There's such continuity in the way that you talk about all of this. I also remember reading that you said when you were when you were a kid, sort of writing was your power, right, your ability to tell stories and to be a writer was your power. And I feel like there's there's so much weaving through what we're talking about around storytelling and narrative and voice and the stories we tell ourselves and the stories we tell each other, and how much authority right, authority, all their ship right, sovereignty, sovereignty, authority, author who gets to write the story of your life? And which voice is speaking at any time? Like it's just like, as as a fellow writer, I just I think that's such fascinating and beautiful territory when you allow the entire story to show up and then it's terrifying, it's terrifying and it's terrible and honestly, like, what else is there? Right? Because if you're not telling your own story, whose story are you telling?

Yes? While you were speaking earlier about the way that society insists that we just move past it, get through it. While you were saying that, I was I was thinking to myself, like, to who's end and does that benefit? It benefits capitalism because we're getting back to work, And benefits patriarchy because we're getting back to taking care of our homes and our children. It benefits, you know, just every standard that is meant to benefit other entities besides ourselves and certainly besides our own healing. And so I think it's really wonderful to take a pause and when we're moving through a hard thing, to ask ourselves to what ends does this? Who does this benefit? How does it benefit them? And what of myself do I have to quiet in order to meet that need or in order to meet that expectation. It makes me think of a friend. A thing my friend Dana Sue Cow used to always say, is who's benefiting from the insecurities you have? You know a lot of things like oh, I'm so insecure that by that I have hair on my legs. And so now there's some razor company making millions of dollars off of something that really isn't a concern.

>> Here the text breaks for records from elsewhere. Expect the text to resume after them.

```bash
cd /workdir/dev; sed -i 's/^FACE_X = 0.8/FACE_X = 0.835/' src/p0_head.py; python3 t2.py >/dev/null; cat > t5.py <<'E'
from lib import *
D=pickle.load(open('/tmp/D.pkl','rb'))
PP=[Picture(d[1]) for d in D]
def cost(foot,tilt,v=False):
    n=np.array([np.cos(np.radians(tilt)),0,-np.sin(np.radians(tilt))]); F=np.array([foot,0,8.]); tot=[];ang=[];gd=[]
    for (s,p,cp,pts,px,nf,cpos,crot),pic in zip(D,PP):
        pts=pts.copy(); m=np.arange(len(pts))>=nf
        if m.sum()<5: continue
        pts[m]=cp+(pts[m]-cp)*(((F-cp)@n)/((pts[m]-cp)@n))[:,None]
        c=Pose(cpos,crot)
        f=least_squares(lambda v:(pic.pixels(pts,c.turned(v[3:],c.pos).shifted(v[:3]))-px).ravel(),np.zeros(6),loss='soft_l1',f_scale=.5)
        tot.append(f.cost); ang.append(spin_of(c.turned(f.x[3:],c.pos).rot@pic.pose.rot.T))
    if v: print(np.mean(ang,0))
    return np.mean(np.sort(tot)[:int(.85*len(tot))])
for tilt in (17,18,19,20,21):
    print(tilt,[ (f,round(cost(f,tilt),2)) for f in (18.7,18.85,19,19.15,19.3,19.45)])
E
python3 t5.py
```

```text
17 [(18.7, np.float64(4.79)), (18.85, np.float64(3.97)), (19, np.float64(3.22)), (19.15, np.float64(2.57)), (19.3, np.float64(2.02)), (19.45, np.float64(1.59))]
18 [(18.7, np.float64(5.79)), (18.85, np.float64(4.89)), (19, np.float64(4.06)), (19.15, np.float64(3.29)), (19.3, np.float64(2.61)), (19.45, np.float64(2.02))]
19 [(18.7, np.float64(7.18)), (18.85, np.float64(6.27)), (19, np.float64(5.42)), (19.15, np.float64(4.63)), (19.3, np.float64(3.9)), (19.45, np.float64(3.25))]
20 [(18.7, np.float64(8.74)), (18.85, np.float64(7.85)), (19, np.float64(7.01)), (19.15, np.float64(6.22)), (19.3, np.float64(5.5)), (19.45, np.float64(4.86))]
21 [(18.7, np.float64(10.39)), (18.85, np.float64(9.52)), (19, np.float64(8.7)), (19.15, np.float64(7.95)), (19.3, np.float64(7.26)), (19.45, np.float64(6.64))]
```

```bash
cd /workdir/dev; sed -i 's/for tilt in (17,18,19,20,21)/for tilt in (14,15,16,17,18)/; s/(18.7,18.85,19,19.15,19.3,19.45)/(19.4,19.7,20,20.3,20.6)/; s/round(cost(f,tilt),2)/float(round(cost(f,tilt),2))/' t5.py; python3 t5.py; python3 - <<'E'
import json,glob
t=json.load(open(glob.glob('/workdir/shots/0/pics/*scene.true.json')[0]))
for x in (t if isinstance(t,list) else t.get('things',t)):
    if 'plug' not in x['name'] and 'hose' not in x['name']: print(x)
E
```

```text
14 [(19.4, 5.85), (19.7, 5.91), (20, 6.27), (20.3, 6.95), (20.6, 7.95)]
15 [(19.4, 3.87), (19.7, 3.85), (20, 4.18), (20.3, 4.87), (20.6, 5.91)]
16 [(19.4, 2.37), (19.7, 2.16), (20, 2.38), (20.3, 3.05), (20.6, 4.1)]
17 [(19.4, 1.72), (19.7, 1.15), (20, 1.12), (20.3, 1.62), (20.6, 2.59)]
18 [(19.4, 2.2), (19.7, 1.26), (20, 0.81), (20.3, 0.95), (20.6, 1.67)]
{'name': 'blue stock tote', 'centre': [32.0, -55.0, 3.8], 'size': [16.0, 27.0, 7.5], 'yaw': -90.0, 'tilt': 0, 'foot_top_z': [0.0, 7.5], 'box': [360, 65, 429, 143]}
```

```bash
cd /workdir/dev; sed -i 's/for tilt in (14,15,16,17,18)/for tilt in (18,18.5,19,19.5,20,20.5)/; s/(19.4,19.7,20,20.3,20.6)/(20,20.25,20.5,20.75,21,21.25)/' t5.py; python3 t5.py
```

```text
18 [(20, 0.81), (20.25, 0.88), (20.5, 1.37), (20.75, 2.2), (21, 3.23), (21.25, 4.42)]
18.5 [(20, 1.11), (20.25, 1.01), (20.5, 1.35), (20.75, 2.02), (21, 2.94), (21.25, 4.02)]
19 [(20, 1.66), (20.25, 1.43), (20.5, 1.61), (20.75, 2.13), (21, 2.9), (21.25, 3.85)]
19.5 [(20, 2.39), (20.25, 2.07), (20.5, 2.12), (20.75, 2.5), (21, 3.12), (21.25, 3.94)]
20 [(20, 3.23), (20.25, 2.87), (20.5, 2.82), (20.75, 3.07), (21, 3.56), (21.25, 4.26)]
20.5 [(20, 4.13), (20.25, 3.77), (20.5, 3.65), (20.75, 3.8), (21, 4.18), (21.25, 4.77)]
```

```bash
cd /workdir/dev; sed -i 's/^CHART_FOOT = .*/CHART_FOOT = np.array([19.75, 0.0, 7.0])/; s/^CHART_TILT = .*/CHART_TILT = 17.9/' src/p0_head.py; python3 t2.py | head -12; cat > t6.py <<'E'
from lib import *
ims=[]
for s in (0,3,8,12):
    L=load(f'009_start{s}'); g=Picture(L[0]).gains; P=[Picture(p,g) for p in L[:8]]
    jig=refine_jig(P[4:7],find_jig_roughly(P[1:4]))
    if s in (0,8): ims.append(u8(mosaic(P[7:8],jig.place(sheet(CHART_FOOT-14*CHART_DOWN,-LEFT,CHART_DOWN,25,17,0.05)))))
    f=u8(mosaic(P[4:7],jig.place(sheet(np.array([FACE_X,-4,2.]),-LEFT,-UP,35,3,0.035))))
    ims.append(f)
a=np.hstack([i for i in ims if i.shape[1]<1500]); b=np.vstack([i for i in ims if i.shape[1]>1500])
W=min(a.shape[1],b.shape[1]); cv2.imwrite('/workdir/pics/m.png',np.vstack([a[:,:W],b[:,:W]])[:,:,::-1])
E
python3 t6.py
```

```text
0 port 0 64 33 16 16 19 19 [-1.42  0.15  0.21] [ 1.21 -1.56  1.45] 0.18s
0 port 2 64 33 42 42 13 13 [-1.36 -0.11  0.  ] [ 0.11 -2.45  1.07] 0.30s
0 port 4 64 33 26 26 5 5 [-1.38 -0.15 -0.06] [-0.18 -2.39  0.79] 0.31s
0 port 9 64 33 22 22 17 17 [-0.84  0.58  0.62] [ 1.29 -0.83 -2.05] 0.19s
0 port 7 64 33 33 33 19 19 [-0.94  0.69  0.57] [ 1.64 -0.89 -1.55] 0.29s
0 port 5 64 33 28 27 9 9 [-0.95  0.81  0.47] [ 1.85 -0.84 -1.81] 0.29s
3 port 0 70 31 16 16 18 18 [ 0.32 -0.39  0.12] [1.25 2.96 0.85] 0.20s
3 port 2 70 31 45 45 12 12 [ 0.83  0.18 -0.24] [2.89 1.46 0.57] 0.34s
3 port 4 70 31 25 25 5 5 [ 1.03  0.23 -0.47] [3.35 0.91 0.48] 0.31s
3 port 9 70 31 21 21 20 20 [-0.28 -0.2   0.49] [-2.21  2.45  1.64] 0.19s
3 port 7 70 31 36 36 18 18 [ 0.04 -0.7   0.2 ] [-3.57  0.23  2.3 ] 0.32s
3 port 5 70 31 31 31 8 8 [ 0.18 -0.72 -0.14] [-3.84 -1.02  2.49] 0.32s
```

Or Yeah, these manufactured insecurities.

Factured insecurity, and I think I'm seeing that play into my grief of who benefits from the way that I show up in this space, the way that I engage with this feeling, and what role has this feeling had in other spaces, in indigenous spaces, spaces from places on the continent of Africa where I know my ancestors come from. What does the ancestral connection with this particular experience that I could be in relationship with. Yeah, like you say, being curious and asking questions that invite us to know ourselves better.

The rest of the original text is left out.